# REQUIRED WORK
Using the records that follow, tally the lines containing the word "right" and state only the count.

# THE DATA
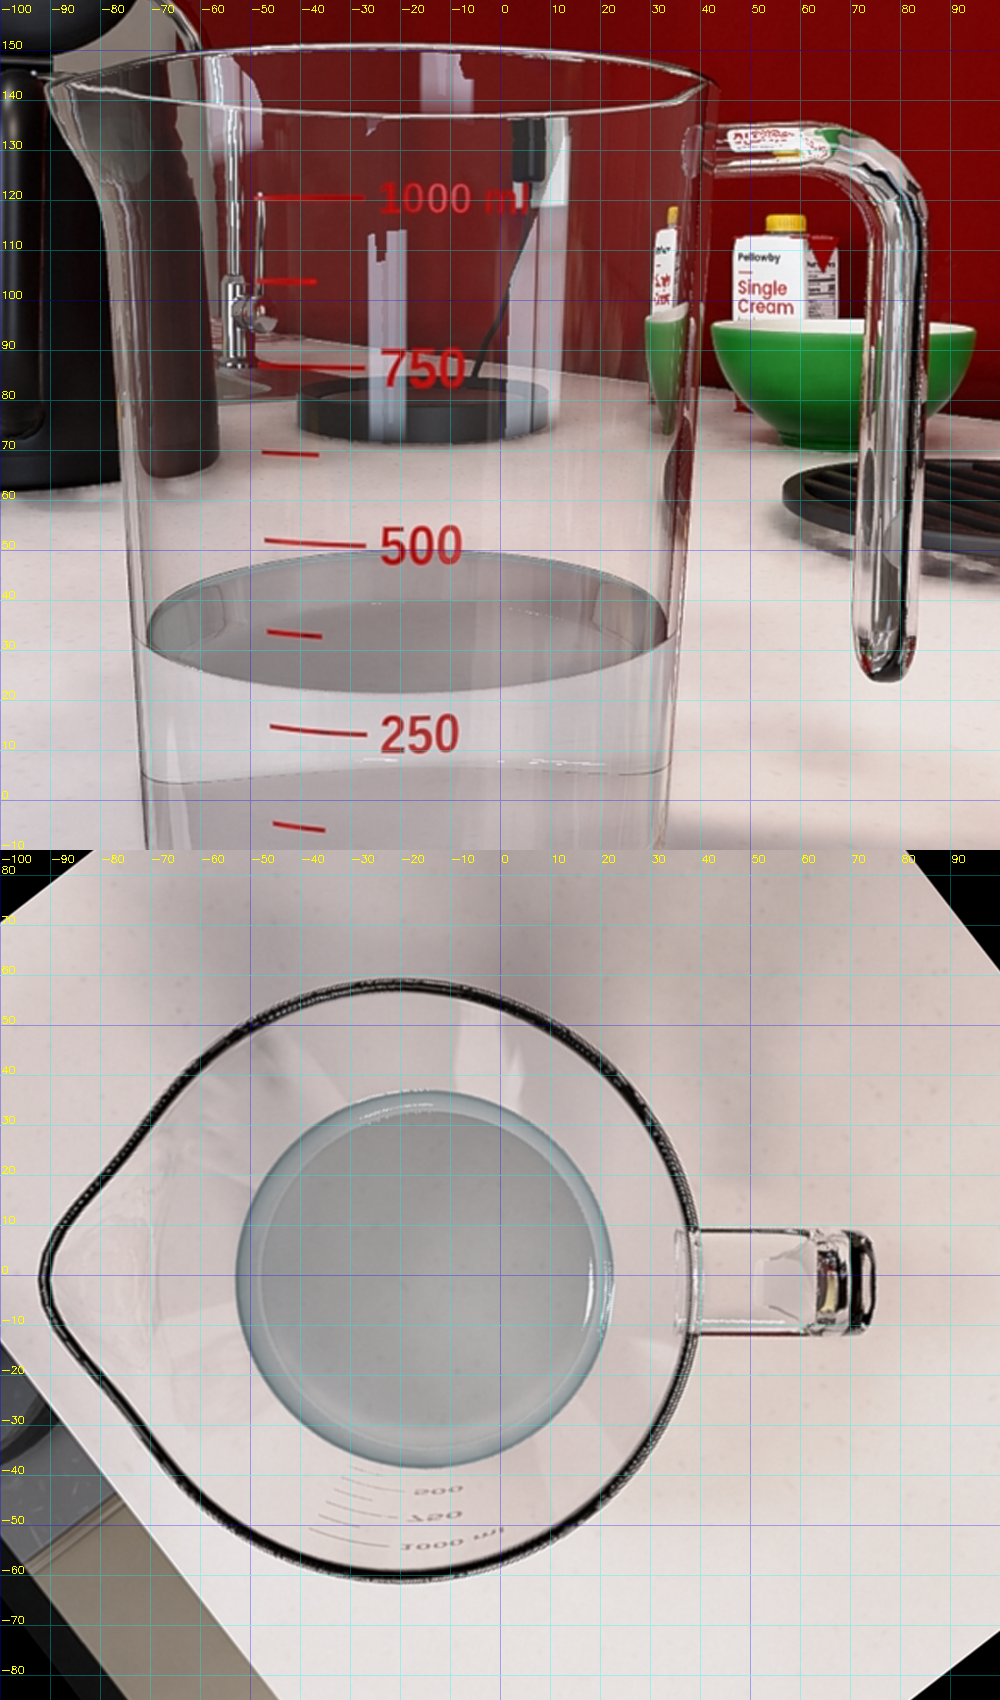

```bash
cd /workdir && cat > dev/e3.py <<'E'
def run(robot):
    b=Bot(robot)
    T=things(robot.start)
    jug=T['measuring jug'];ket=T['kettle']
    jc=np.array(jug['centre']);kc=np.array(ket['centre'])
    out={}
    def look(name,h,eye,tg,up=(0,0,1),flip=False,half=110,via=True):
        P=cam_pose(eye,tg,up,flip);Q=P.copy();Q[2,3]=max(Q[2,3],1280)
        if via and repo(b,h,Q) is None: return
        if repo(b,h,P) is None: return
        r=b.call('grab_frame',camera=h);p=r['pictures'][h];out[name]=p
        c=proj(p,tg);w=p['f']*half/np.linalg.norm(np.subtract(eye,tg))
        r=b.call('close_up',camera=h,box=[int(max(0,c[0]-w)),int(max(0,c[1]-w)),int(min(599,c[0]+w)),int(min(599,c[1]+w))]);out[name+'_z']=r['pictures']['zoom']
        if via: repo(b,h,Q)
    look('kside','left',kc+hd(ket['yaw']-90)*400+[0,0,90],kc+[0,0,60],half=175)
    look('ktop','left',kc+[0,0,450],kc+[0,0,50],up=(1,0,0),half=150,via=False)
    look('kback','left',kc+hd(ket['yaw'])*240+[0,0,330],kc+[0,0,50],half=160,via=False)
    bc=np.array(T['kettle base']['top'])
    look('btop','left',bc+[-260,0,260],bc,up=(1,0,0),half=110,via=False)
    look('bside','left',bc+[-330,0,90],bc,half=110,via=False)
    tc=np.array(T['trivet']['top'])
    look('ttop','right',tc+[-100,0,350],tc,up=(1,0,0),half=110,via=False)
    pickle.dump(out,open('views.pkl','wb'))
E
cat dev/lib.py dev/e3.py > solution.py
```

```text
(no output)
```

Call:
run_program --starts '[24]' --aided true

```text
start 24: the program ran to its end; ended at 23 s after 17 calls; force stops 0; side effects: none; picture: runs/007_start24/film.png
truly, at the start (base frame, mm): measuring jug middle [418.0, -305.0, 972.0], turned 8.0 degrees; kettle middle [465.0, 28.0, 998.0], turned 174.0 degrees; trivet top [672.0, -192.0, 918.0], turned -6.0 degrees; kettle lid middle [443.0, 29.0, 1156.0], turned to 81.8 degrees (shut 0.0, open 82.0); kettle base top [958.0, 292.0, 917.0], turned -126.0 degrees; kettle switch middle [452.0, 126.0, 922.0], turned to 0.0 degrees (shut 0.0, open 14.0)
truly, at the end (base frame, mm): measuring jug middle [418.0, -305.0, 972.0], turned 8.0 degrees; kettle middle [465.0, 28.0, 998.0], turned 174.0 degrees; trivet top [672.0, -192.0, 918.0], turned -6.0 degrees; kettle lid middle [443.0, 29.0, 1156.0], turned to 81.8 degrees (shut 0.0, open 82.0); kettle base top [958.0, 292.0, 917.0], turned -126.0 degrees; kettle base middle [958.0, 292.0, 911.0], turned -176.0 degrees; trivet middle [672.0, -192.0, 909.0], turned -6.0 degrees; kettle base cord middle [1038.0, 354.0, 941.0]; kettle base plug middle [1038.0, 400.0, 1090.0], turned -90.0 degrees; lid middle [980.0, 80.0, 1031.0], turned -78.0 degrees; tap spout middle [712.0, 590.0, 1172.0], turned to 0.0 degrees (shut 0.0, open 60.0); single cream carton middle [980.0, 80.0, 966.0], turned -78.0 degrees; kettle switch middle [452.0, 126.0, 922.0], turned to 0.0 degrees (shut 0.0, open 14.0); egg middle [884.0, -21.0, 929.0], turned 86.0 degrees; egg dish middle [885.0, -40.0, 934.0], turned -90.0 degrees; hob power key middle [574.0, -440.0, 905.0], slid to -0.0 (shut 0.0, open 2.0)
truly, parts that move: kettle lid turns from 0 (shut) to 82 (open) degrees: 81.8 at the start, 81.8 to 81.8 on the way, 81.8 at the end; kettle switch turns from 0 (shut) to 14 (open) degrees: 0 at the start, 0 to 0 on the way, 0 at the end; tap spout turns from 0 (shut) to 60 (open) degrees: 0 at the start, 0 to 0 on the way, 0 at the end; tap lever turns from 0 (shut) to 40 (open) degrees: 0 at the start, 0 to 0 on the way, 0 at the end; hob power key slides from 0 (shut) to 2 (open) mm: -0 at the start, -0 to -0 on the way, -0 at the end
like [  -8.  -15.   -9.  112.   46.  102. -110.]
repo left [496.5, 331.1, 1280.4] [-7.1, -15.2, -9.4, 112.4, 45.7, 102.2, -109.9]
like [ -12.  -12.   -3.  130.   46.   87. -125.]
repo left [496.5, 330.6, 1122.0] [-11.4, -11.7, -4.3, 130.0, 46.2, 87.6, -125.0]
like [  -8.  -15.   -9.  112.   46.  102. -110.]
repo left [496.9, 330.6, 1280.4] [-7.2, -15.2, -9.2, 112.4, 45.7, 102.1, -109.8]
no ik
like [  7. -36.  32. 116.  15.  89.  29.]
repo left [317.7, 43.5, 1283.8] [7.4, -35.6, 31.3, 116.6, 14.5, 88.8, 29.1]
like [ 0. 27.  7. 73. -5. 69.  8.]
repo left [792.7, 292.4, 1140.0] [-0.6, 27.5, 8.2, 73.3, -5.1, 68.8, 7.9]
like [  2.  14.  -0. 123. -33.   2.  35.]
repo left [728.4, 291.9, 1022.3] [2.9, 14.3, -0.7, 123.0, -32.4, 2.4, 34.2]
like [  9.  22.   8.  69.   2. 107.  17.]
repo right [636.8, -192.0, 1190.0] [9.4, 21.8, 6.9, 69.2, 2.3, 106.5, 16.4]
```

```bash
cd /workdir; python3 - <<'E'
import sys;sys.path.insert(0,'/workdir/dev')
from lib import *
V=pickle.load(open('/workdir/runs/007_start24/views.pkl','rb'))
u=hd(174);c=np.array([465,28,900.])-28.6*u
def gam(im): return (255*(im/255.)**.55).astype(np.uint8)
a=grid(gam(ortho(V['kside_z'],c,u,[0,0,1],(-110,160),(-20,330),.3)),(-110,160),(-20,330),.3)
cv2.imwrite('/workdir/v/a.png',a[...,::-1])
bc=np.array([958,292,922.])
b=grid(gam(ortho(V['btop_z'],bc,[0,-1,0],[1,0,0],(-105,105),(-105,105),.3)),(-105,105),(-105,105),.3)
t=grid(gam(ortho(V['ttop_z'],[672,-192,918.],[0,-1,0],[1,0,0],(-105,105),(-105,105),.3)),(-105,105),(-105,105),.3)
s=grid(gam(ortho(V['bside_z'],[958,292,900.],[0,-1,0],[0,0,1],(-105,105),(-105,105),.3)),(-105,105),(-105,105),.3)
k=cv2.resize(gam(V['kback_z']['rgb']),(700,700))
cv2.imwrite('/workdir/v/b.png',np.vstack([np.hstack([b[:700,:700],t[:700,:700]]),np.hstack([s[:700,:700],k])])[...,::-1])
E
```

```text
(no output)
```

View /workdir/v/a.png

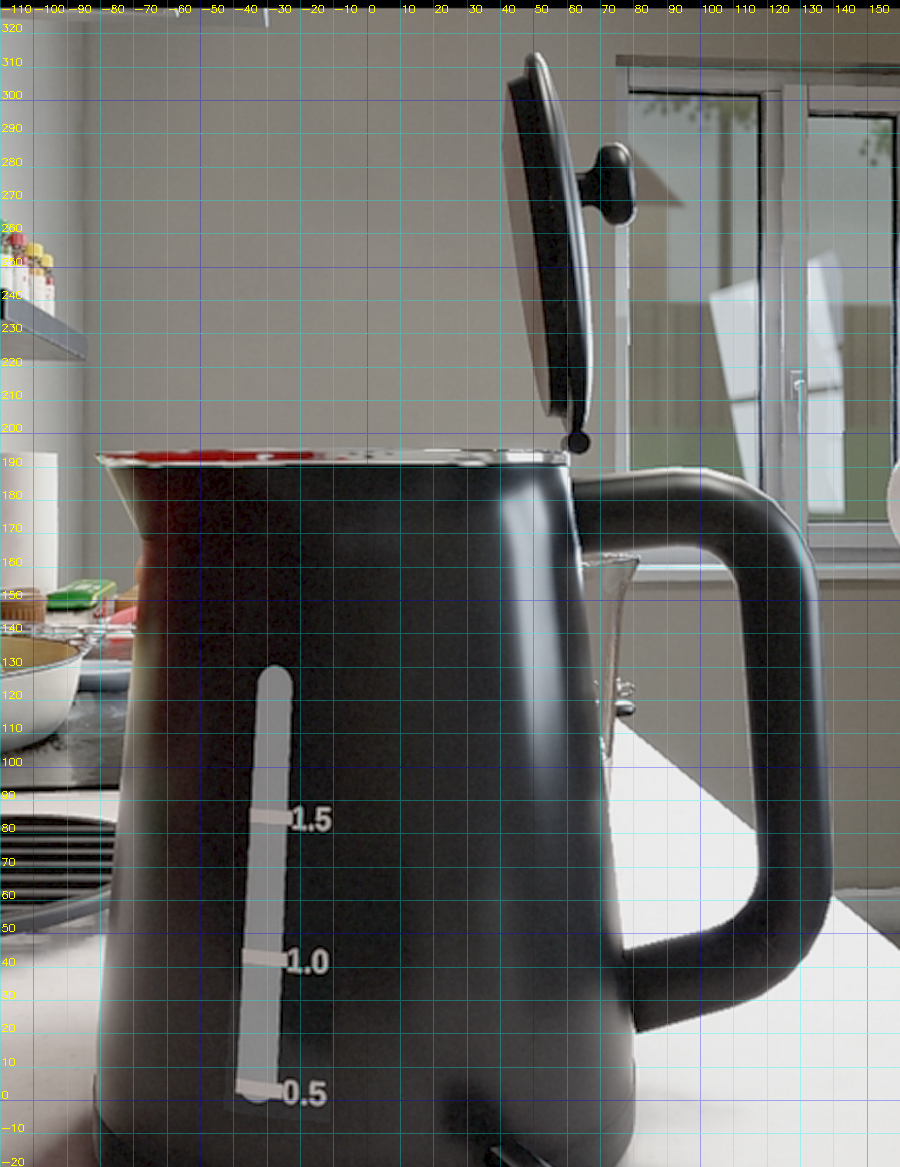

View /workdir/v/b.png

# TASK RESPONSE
2